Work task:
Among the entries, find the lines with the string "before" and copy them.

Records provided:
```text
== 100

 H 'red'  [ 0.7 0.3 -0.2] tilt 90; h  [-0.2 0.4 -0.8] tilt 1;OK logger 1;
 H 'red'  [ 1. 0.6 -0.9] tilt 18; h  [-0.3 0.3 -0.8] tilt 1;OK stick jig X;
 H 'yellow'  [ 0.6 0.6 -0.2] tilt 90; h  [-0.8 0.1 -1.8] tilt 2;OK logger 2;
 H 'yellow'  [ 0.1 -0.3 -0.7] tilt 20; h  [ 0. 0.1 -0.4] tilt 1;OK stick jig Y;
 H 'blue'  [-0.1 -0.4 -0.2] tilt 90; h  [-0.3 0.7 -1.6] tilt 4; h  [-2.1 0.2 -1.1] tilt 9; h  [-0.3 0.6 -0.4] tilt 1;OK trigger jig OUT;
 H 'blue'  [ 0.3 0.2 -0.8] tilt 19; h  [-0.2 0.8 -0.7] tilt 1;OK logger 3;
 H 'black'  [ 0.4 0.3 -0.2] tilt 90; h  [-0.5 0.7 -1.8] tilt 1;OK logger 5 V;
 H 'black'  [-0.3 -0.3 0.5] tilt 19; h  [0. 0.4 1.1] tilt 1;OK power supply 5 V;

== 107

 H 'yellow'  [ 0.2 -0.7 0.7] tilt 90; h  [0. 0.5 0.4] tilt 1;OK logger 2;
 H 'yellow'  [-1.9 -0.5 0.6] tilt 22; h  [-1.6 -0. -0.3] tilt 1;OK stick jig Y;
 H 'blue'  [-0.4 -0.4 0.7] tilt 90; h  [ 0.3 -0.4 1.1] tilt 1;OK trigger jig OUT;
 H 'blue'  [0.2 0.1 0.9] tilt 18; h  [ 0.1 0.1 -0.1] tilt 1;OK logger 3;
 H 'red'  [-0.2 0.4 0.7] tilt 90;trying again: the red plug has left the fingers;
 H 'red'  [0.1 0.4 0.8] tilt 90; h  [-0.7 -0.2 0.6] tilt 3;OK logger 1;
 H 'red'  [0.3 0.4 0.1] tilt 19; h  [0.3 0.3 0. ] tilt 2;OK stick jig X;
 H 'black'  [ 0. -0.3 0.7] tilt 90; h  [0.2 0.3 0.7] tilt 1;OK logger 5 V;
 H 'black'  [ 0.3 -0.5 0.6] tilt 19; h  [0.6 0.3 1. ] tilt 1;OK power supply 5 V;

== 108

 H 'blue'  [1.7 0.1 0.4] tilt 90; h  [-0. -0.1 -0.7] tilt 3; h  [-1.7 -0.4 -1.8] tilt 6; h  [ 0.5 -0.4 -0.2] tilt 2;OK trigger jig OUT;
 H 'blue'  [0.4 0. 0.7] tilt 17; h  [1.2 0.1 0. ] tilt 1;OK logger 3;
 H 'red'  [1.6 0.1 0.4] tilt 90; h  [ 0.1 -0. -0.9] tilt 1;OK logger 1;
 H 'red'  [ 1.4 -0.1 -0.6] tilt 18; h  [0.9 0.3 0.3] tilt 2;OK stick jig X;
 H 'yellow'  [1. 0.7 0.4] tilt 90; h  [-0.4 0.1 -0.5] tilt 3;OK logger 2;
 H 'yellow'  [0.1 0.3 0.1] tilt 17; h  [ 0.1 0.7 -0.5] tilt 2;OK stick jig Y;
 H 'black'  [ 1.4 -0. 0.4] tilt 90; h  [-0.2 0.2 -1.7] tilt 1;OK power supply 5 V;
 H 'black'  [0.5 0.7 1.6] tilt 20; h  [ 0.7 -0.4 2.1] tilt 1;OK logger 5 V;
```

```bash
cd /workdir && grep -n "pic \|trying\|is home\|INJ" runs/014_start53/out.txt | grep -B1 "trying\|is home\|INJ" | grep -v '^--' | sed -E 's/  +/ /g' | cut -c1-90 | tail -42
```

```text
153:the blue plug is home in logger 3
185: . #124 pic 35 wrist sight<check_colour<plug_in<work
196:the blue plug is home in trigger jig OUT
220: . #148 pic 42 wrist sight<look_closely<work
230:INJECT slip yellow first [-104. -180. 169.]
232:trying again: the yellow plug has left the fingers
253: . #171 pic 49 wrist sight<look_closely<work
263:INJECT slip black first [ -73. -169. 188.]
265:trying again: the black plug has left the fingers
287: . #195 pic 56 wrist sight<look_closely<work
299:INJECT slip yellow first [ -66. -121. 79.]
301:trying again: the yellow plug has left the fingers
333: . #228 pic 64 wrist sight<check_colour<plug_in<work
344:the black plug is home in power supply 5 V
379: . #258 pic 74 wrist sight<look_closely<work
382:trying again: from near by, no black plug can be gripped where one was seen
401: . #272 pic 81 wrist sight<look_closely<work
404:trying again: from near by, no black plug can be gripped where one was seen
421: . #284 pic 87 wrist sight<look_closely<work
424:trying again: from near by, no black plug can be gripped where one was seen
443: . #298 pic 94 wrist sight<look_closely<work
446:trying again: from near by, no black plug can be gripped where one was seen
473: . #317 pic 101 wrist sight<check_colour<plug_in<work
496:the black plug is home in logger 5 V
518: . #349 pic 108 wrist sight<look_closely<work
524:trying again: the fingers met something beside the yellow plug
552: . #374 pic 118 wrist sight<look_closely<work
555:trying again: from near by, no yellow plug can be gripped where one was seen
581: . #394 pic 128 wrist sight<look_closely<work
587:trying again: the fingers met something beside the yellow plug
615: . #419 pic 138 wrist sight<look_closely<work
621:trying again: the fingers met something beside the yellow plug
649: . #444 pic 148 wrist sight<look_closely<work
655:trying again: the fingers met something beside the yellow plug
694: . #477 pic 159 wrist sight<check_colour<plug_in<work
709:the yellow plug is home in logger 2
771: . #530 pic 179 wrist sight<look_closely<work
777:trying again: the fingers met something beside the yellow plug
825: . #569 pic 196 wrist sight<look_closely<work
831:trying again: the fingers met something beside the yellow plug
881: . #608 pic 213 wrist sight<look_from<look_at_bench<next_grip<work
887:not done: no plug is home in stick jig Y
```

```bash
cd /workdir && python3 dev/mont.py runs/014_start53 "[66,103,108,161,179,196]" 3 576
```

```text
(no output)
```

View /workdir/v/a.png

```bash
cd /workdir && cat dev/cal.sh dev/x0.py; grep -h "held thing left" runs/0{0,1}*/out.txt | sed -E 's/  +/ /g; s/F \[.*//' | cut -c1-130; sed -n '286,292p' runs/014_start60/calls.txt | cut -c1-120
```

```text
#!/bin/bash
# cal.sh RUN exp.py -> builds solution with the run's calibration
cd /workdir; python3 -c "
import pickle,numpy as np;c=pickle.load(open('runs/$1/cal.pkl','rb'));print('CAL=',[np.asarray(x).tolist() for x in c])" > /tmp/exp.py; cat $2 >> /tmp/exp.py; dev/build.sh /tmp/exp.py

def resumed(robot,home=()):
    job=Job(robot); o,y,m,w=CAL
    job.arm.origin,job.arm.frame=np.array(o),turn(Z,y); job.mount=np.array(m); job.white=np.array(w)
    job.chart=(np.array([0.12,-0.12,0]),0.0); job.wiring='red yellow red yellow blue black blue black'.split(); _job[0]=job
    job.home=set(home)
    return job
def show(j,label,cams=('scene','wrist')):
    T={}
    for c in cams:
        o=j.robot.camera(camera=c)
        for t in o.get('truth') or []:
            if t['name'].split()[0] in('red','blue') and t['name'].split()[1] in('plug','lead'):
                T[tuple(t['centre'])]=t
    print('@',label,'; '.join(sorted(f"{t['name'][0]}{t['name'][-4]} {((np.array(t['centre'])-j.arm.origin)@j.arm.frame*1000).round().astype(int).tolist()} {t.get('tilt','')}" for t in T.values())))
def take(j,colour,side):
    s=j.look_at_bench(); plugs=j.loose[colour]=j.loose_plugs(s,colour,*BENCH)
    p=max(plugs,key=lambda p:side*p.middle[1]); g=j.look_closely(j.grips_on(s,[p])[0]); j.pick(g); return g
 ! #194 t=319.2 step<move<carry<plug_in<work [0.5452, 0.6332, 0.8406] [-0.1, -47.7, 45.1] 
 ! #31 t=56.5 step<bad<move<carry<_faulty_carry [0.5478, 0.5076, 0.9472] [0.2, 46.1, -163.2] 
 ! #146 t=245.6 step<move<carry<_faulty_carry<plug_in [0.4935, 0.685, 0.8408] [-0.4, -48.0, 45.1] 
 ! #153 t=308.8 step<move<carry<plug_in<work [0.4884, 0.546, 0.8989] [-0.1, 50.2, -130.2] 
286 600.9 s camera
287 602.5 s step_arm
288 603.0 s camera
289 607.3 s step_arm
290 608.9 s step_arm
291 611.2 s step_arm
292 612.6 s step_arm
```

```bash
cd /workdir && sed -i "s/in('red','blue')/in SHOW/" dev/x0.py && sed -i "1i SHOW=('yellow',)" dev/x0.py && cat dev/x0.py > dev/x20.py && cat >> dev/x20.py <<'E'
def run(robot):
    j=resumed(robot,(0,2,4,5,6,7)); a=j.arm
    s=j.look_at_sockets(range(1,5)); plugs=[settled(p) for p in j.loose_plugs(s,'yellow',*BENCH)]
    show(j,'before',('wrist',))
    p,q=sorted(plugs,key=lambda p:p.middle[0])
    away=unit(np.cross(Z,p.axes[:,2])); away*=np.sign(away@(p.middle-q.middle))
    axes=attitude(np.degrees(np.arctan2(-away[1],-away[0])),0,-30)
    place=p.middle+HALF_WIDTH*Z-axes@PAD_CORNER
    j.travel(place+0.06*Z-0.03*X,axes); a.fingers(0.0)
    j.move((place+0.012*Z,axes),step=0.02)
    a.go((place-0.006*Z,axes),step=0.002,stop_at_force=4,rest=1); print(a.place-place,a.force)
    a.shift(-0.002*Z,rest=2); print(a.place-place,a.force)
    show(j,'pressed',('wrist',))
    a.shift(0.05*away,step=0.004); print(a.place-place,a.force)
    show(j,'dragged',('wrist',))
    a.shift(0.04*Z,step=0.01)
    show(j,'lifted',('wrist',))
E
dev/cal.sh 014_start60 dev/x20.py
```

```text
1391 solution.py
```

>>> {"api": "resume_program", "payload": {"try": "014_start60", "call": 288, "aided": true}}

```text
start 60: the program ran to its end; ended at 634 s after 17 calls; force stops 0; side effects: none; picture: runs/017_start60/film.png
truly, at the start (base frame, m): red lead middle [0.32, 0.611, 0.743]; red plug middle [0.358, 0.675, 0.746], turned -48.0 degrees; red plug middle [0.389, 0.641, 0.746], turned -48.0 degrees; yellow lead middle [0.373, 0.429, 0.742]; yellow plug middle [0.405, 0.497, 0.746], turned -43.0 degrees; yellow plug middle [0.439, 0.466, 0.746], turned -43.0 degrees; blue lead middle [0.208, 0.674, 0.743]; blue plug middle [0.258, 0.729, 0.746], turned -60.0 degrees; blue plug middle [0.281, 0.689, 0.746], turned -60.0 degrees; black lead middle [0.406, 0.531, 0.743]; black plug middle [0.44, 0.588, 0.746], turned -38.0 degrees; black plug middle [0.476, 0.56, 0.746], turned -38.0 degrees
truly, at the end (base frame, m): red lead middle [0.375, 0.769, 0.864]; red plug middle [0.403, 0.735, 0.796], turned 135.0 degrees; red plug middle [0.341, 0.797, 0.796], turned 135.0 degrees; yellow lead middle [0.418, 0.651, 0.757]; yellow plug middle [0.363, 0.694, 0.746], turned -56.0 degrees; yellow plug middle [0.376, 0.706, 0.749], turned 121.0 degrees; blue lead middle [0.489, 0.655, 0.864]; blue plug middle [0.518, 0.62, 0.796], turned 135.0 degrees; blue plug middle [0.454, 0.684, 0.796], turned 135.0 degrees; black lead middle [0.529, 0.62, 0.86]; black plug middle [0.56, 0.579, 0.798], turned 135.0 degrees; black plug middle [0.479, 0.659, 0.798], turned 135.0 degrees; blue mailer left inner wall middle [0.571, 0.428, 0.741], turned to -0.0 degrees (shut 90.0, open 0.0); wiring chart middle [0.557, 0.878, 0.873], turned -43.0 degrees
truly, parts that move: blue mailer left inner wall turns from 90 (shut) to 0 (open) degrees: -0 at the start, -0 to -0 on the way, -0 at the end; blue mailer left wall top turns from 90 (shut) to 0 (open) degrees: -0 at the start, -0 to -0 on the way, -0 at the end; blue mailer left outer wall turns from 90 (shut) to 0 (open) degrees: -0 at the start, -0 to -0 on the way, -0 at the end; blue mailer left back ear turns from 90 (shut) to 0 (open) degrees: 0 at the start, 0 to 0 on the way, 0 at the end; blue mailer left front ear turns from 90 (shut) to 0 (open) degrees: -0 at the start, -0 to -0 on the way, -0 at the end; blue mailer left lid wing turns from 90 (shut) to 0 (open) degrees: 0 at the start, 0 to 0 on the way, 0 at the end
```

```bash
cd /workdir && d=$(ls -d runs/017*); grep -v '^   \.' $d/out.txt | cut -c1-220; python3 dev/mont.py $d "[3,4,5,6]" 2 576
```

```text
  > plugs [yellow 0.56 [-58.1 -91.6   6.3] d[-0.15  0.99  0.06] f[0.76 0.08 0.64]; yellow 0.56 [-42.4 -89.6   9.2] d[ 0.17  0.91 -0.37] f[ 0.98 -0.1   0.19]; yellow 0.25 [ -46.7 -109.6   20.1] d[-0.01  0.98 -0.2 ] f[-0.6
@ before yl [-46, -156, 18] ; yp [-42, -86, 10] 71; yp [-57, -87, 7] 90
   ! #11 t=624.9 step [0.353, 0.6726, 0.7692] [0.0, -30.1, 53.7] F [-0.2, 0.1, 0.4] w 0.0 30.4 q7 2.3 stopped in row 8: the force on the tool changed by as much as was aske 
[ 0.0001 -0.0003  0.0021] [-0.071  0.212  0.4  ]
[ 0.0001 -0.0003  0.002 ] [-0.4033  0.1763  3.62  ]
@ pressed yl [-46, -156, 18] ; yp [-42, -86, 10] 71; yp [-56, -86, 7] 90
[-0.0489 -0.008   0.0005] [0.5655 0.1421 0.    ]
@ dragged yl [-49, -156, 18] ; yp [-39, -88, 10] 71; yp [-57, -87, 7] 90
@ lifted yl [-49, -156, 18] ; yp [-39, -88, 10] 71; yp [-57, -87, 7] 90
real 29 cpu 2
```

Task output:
    show(j,'before',('wrist',))
@ before yl [-46, -156, 18] ; yp [-42, -86, 10] 71; yp [-57, -87, 7] 90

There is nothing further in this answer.